У Сташинского был повод праздновать. Свадьбе с Инге Поль уже почти ничего не мешало. В середине декабря он подробно обсудил с Кравченко, как повести себя с невестой и ее берлинской родней. Перед приглашением в Москву он должен был признаться, что служит не в министерстве внешней торговли ГДР, а в другом министерстве – Штази. И что начальство якобы решило поощрить его за усердную службу курсом подготовки для работы в Западной Германии. Потом Богдану следовало предложить Инге учиться вместе с ним, чтобы она помогла ему в важном задании – борьбе за мир на территории ФРГ. Согласно такому плану, вербовка опиралась бы и на личный мотив – желание выйти за Сташинского, и на мотив идеологический. Если Инге согласится бороться за мир вместе с ним и под крылом Штази, он пригласит ее в Москву, а там уже расскажет правду. Точнее, полуправду о том, как они вместе будут служить в КГБ. Сташинский не возражал146
.Когда «Йоши» вернулся в Берлин, Инге бросилась ему на шею. Он сказал, что не приедет раньше лета, но нежданно-негаданно выпросил маленький отпуск на Рождество. Приятная неожиданность. До его возвращения Инге получила лишь одно письмо – как будто из Варшавы. (Уезжая в Москву, Богдан уверял девушку, что будет жить в польской столице.) На самом деле, он послал ей два письма, но первое, переданное им куратору для отправки из Варшавы, загадочным образом исчезло по пути в Берлин. Сташинский подвез невесту домой после работы, и они провели сочельник вместе с семьей Поль в поселке Далльгов, у самой границы Западного Берлина. За столом всех интересовало, как «Йозеф» провел время в Варшаве, но он предпочитал обсуждать другие темы.

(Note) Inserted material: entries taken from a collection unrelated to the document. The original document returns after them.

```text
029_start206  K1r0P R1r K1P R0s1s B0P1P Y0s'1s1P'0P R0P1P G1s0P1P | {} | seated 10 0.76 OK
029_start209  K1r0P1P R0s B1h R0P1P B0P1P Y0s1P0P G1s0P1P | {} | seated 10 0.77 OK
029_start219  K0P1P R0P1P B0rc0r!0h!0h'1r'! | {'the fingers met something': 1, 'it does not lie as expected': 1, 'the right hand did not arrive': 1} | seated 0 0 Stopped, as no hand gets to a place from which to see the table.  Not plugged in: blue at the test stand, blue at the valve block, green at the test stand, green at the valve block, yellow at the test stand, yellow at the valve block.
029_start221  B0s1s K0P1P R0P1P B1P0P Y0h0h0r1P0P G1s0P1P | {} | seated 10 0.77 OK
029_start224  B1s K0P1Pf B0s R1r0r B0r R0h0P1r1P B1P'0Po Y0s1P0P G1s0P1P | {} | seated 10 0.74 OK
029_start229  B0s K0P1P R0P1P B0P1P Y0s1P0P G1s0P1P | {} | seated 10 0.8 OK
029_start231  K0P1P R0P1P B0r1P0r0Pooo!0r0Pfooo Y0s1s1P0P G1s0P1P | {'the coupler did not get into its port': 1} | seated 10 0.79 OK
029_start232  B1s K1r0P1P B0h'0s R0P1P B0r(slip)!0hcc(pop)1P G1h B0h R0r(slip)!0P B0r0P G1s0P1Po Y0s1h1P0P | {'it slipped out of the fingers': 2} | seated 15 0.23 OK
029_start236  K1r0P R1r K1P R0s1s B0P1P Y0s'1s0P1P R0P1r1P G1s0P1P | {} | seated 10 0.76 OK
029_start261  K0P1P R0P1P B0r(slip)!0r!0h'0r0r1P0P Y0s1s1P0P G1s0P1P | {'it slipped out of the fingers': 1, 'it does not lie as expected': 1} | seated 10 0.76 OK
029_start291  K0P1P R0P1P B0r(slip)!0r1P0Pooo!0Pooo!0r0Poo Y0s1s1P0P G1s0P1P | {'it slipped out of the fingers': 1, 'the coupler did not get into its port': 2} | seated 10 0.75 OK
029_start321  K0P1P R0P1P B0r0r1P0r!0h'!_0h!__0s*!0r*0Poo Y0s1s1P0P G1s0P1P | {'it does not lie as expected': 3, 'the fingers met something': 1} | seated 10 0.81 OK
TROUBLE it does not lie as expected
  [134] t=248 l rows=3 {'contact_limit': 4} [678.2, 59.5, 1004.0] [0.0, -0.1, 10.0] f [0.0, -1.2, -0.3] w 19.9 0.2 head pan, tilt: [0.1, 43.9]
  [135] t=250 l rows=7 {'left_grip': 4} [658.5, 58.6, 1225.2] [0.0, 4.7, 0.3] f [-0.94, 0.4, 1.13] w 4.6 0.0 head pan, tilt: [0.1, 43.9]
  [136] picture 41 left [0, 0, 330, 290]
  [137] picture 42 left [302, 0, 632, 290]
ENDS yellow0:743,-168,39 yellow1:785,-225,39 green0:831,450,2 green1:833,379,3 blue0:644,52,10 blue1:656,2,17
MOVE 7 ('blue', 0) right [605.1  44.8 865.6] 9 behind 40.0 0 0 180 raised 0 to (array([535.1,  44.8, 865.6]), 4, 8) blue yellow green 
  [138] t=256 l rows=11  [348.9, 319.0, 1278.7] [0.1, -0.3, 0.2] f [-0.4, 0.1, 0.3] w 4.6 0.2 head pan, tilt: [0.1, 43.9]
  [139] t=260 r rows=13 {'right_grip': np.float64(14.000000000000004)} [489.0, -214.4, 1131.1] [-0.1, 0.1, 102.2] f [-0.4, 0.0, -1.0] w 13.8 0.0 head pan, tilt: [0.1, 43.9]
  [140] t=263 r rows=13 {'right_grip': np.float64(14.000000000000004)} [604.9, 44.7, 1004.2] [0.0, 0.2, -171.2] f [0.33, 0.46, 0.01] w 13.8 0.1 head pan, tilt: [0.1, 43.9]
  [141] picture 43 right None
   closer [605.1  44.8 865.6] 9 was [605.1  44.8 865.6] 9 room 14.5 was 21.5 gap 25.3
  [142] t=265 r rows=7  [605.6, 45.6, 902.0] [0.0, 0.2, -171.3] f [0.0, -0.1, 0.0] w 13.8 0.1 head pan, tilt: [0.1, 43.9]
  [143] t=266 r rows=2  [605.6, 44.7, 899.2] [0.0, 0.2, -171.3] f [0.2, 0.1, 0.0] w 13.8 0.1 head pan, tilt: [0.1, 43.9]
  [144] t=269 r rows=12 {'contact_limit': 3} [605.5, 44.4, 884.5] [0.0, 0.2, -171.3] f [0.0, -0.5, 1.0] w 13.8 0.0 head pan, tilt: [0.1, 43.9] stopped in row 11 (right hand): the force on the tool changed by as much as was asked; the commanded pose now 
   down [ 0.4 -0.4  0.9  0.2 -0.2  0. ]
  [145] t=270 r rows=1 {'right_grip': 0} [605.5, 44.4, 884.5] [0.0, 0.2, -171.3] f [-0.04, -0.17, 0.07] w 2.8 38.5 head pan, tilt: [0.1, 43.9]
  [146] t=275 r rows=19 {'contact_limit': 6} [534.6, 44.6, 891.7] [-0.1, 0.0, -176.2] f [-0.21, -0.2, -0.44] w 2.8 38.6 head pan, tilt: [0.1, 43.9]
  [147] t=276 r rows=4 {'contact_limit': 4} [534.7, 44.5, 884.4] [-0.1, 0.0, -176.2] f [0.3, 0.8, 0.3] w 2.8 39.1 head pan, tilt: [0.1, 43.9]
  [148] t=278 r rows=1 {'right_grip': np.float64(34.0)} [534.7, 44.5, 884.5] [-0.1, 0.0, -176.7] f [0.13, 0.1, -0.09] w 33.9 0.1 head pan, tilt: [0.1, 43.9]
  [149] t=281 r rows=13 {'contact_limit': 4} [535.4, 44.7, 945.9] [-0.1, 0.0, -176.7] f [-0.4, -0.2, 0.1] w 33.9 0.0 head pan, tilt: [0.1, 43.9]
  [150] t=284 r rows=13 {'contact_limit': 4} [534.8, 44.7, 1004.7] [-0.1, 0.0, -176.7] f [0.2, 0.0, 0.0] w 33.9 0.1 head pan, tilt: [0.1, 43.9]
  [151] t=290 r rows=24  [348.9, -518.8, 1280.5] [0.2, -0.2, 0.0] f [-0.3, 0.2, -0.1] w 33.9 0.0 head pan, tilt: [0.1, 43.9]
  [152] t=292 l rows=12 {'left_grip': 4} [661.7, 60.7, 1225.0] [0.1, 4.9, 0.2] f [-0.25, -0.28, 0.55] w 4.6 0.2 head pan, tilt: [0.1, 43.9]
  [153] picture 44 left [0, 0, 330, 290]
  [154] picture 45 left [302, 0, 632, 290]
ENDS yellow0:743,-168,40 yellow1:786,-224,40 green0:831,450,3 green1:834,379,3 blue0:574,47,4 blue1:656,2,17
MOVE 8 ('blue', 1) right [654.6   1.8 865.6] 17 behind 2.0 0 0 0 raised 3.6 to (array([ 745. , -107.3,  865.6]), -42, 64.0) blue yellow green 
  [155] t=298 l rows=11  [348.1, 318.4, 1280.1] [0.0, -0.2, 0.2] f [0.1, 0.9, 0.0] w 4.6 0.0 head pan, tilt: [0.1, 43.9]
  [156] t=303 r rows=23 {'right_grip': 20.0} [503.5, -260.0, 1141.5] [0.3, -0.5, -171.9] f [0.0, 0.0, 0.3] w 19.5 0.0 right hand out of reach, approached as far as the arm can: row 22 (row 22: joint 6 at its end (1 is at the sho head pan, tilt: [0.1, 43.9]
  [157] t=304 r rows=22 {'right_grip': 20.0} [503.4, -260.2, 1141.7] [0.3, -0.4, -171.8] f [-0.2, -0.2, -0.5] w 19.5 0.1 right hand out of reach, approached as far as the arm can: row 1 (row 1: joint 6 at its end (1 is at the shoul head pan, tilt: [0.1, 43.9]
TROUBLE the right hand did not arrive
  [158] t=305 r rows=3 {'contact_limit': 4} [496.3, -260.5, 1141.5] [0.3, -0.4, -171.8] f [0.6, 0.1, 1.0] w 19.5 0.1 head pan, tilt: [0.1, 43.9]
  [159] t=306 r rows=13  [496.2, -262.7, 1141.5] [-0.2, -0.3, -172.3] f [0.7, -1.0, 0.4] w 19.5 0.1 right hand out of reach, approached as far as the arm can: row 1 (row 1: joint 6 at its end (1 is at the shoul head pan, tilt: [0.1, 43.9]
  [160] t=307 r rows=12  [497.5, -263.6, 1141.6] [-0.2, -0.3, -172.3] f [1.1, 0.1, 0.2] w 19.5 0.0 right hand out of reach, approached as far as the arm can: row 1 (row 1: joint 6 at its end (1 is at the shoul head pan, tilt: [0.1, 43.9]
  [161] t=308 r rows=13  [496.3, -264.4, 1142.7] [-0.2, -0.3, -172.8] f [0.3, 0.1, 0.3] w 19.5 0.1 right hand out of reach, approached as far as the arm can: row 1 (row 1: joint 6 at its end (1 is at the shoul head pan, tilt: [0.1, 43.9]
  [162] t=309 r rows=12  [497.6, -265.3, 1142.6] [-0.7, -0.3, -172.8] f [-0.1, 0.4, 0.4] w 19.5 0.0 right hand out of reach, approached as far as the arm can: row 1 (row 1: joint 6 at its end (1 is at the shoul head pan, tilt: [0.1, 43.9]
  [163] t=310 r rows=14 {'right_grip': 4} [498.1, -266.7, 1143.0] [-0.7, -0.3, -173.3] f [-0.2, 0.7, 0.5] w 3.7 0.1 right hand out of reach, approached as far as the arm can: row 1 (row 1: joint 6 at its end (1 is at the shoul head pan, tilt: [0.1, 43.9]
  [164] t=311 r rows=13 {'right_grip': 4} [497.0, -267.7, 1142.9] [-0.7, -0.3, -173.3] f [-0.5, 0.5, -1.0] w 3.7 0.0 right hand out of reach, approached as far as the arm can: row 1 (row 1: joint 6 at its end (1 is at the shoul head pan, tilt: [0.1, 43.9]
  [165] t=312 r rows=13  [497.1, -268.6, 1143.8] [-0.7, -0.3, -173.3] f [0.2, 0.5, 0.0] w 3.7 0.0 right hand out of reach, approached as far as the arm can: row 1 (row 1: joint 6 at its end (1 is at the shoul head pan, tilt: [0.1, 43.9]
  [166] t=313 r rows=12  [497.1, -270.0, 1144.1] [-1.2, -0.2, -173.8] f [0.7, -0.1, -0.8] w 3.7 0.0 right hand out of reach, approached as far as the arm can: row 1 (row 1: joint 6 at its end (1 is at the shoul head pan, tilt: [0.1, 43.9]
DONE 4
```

После праздничного ужина Богдан с Инге пошли в дом, где она снимала комнату. По дороге он поинтересовался у невесты, не просил ли ее кто-нибудь в последние дни спрятать у себя пакет. К облегчению Сташинского, ничего такого не было. Он подозревал, что кураторы из КГБ хитростью всучат ей передатчик, чтобы подслушивать их разговоры. Полковник Деймон ничтоже сумняшеся попросил его самого записать на пленку их разговоры с Инге. «Он объяснил причину, по которой хотел это сделать, – показал Сташинский на суде. – Не потому, что мне не доверяют». Куратор хотел лишь «помочь» жениху узнать, что Инге думает на самом деле. «Мол, я нахожусь в близких отношениях с невестой и поэтому не всегда могу правильно воспринимать ее ответы, а вот он мог бы ее ответы понять хорошо». Само собой, КГБ не доверял полностью даже столь ценному агенту147
.Уильям Худ, вышеупомянутый офицер ЦРУ, писал позднее, что задачей любого куратора было деликатно довести своего подопечного «до такого состояния, чтобы тот не мог ничего утаить – ни самой пустячной информации, ни самой интимной детали личной жизни». И далее:
Каковы бы ни были его мотивы, роль шпиона в том, чтобы предавать. Логично рассуждая, человеку, который вызвался на измену (или был вовлечен в нее), никогда не следует доверять. […] Какие бы условия ни ставил агент перед вербовкой, истина в том, что, если уж разведслужба покупает шпиона, то покупает его абсолютно. Ни одна подобная организация не потерпит и намека на независимость либо границы допустимого со стороны агента. Профессия шпиона – дорога в один конец148
.Кураторы Сташинского из КГБ явно следовали общему правилу спецслужб, а вот их суперагент правила собирался нарушить. За годы в рядах чекистов Сташинский научился водить кураторов за нос. Он понял, что лучший способ отказать – в общем согласиться, но указать на объективные причины, по которым выполнить именно этот приказ трудно или невозможно. Сташинский был якобы обеими руками за то, чтобы подслушивать Инге, но с сожалением указал Деймону на максимальное расстояние до передатчика – двести метров. В таком случае, возле дома пришлось бы припарковать фургон с оборудованием для прослушки. А поскольку дом стоял на отшибе, далеко от других, чужая машина наверняка вызвала бы подозрения. Деймону оставалось только согласиться с Богданом и отказаться от идеи записать его разговор с Инге.